Nada importante ni relevante a la distancia, una vida cualquiera es esta mi vida, pero aún de las vidas cualesquiera pueden volverse en extraordinarias gracias a la opinión publica o a una intensa actividad interior. Un ejemplo es el de la señora de 95 años, Maria Amelia que publica su blog y es multipremiada por ser quien es y ya.
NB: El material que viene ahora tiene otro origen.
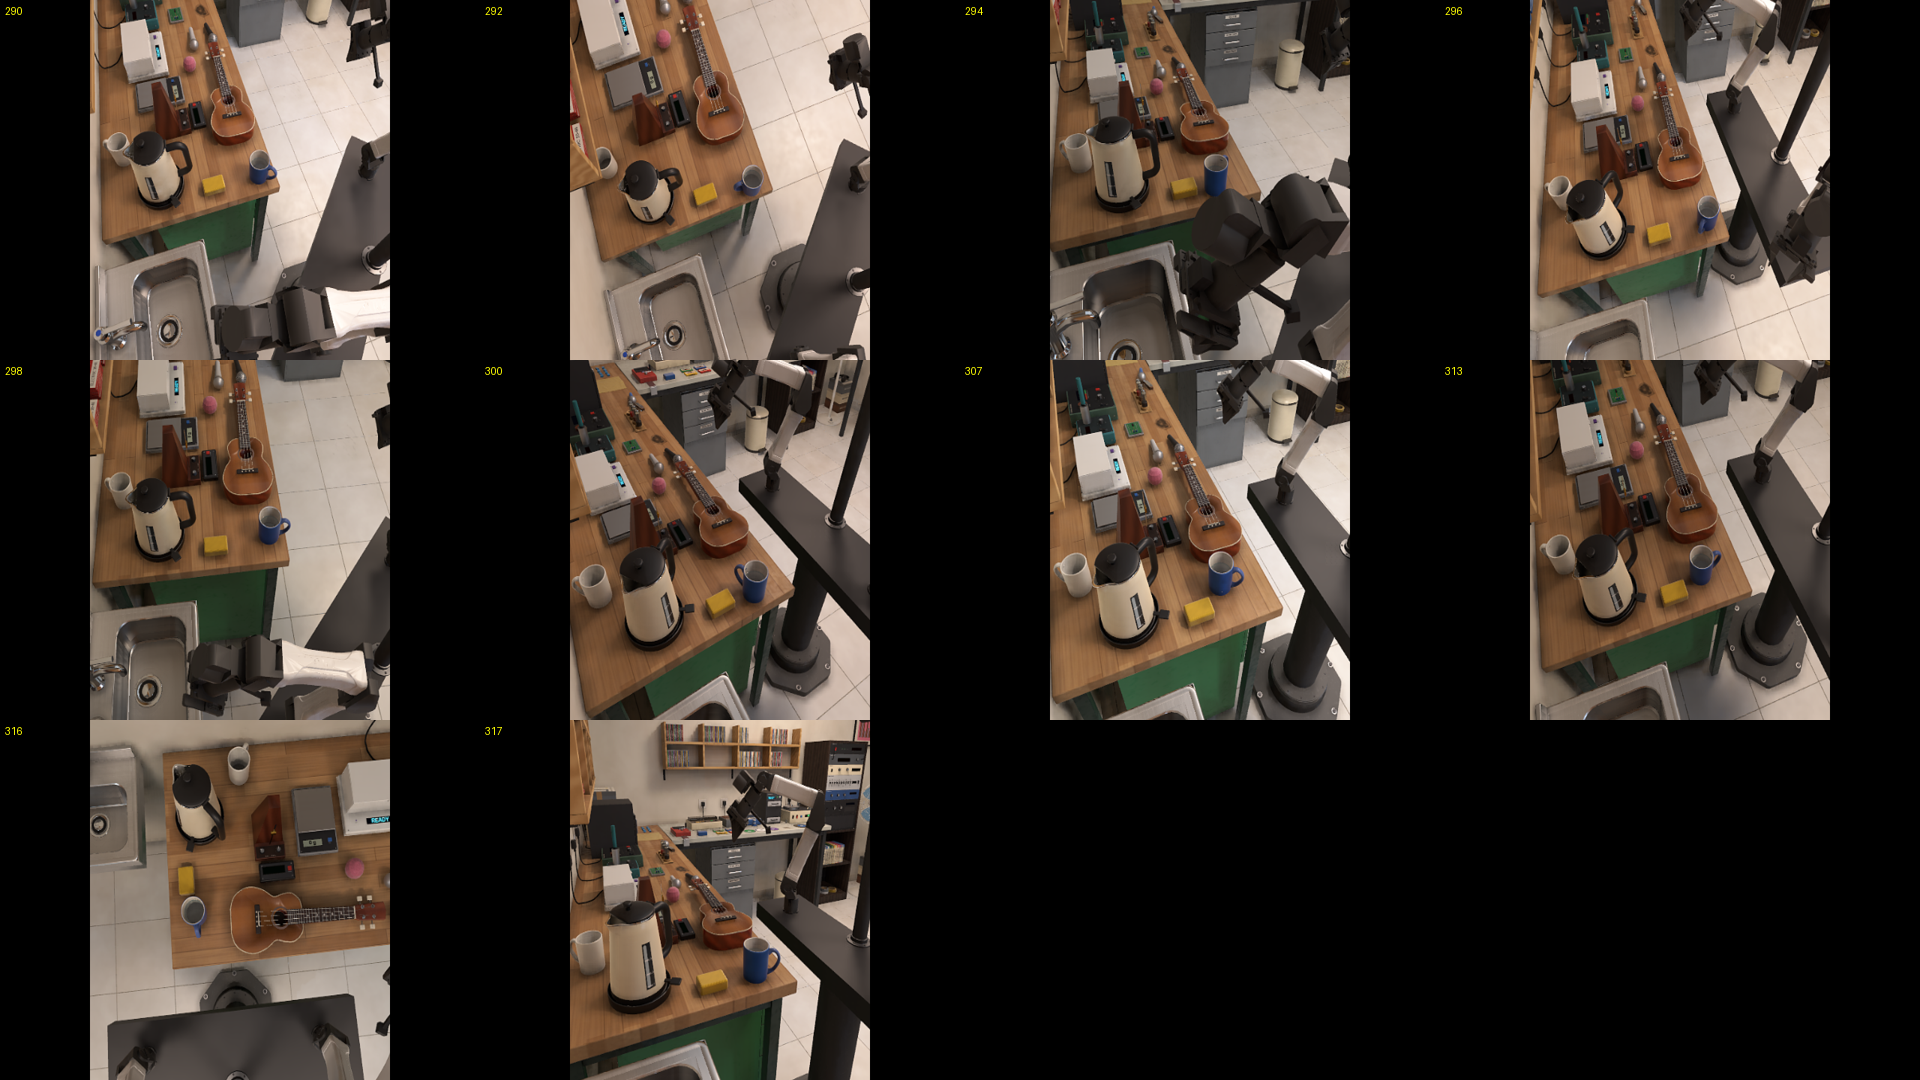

Salvada de la ignominia gracias al blog que le regalo su pariente. Otro es el hijo del papa, "El Canaca" de Jalisco que se convirtio en figura pública por decir incoherencias de borracho frente a las cámaras de un programa de tv y luego por morir atropellado hallandose sobrio(dicen), ahora ya hasta santo se le proclama. Ambos en lados distintos del gran charco han encontrado la fama sin proponerselo.Yo no busco fama tampoco, y hoy me lo preguntaba al pasar frente al puesto de revistas en la calle y mirando la foto de Alejandra Guzmán en su trajecito dorado de muchas tiritas y luciendo su sonrisota. ¿quisiera que me vieran con una sonrisota parecida? Más bien este ejercicio es el producto de mi náusea, un desfogue ante la vanidad y la vacuedad de mi vida. un elogio de egocentria, un baño de pureza o un mero retrato hablado de mi acontecer y mis circunstancias siempre que no me gane la flojera.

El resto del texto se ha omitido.